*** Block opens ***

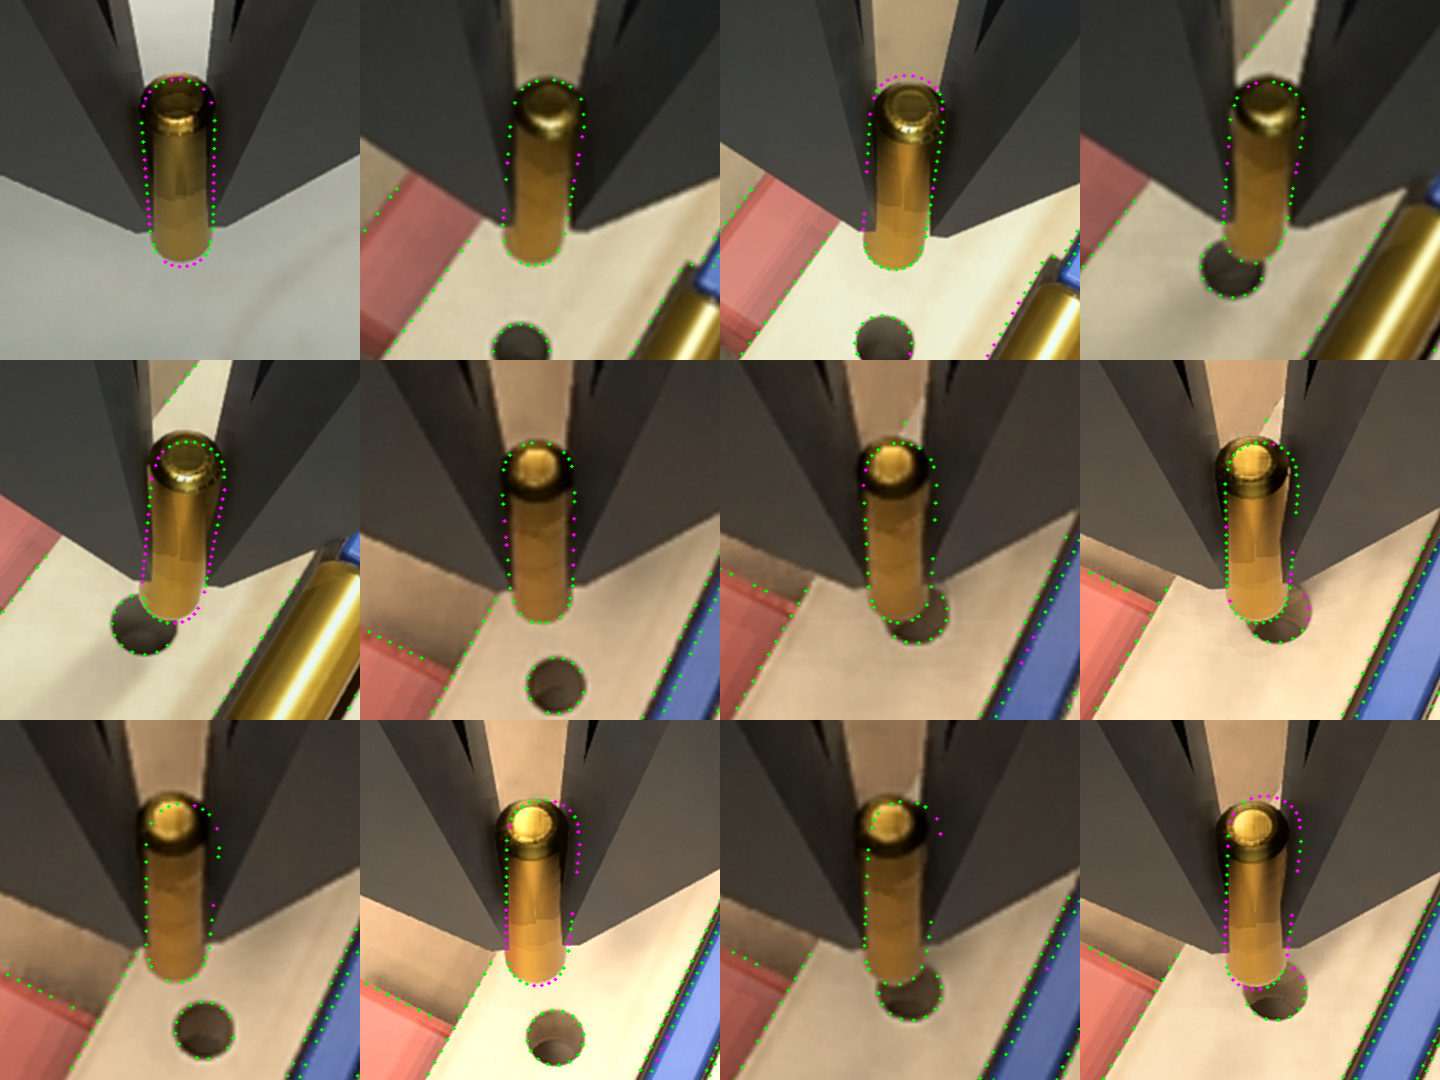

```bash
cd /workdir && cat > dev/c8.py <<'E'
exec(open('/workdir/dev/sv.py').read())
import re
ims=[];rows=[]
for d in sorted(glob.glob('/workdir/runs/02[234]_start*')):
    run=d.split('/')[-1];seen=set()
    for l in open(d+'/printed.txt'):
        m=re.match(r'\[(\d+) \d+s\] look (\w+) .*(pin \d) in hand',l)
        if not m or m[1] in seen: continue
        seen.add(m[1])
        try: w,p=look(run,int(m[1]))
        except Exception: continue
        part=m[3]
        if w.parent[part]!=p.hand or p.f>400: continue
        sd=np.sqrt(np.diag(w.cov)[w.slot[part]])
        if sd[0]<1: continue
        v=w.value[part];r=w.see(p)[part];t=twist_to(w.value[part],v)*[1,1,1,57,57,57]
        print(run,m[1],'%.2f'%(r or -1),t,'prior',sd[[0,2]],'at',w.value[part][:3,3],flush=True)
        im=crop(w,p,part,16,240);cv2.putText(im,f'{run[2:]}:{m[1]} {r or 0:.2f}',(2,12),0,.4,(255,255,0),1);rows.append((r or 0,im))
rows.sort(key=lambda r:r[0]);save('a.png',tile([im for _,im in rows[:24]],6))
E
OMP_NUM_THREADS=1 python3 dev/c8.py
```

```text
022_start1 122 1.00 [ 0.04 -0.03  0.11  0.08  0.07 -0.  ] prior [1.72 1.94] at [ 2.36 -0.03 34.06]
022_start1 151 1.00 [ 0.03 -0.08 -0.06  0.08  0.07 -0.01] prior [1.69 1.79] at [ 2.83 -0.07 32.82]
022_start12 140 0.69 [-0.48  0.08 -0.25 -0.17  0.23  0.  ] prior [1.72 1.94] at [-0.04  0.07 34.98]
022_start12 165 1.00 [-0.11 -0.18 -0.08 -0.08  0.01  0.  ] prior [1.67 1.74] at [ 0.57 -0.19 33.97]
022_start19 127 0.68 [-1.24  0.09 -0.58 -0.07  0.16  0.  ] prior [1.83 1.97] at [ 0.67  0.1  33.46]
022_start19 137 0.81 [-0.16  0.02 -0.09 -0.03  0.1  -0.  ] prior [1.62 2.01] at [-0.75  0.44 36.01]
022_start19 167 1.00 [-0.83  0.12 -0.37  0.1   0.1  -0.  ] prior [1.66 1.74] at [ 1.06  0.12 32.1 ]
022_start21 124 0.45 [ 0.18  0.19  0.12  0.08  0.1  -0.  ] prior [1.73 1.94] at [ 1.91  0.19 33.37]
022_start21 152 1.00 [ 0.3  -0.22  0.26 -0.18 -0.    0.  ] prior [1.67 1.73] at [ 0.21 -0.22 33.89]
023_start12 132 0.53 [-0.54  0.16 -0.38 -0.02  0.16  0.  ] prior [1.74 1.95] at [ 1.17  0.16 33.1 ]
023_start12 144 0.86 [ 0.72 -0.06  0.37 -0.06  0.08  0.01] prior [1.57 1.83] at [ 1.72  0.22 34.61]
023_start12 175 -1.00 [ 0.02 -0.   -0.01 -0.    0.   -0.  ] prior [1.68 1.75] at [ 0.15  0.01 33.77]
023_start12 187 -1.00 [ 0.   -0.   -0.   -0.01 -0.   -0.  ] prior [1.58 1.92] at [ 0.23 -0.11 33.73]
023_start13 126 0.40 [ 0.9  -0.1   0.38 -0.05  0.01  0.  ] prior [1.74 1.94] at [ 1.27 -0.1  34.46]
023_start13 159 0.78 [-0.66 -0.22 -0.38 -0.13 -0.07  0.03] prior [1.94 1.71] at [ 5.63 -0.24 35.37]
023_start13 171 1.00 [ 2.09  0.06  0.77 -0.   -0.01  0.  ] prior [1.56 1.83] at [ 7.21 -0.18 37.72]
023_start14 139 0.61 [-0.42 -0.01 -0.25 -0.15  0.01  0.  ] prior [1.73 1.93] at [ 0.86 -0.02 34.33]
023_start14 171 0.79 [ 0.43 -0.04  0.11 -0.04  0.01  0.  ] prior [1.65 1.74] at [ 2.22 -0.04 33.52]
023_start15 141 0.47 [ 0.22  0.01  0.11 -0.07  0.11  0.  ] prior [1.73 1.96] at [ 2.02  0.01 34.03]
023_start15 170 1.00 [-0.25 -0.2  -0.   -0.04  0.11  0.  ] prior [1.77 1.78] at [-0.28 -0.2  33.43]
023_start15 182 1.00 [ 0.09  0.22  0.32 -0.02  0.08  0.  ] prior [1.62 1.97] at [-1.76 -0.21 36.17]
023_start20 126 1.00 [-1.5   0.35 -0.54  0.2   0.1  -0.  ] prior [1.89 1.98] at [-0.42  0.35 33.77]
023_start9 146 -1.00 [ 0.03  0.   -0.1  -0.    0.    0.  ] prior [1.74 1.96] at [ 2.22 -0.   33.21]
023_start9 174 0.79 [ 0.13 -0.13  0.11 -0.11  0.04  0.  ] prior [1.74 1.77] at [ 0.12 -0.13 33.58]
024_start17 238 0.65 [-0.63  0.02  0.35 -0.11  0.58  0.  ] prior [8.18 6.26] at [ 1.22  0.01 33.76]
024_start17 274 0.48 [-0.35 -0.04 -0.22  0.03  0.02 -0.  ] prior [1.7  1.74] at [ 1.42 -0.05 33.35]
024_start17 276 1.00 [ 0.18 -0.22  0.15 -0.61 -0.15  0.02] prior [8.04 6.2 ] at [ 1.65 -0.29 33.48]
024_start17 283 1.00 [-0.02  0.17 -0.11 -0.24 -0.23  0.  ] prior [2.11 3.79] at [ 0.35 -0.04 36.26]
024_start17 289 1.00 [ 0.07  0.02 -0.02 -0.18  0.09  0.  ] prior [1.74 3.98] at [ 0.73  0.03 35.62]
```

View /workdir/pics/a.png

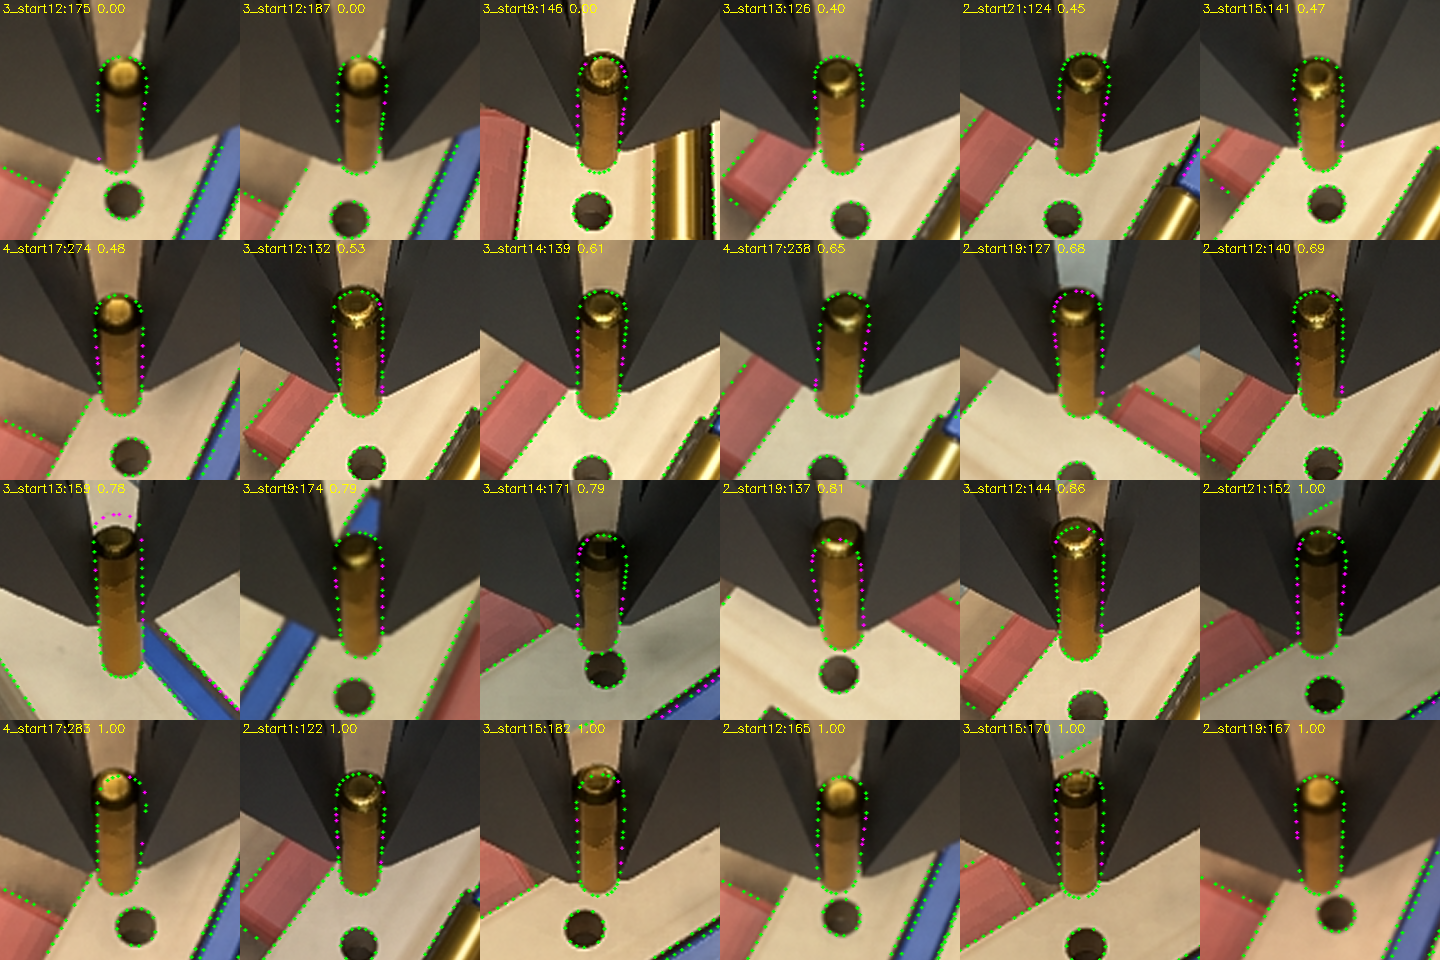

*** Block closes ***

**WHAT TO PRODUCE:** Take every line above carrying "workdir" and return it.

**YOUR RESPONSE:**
cd /workdir && cat > dev/c8.py <<'E'
exec(open('/workdir/dev/sv.py').read())
for d in sorted(glob.glob('/workdir/runs/02[234]_start*')):
View /workdir/pics/a.png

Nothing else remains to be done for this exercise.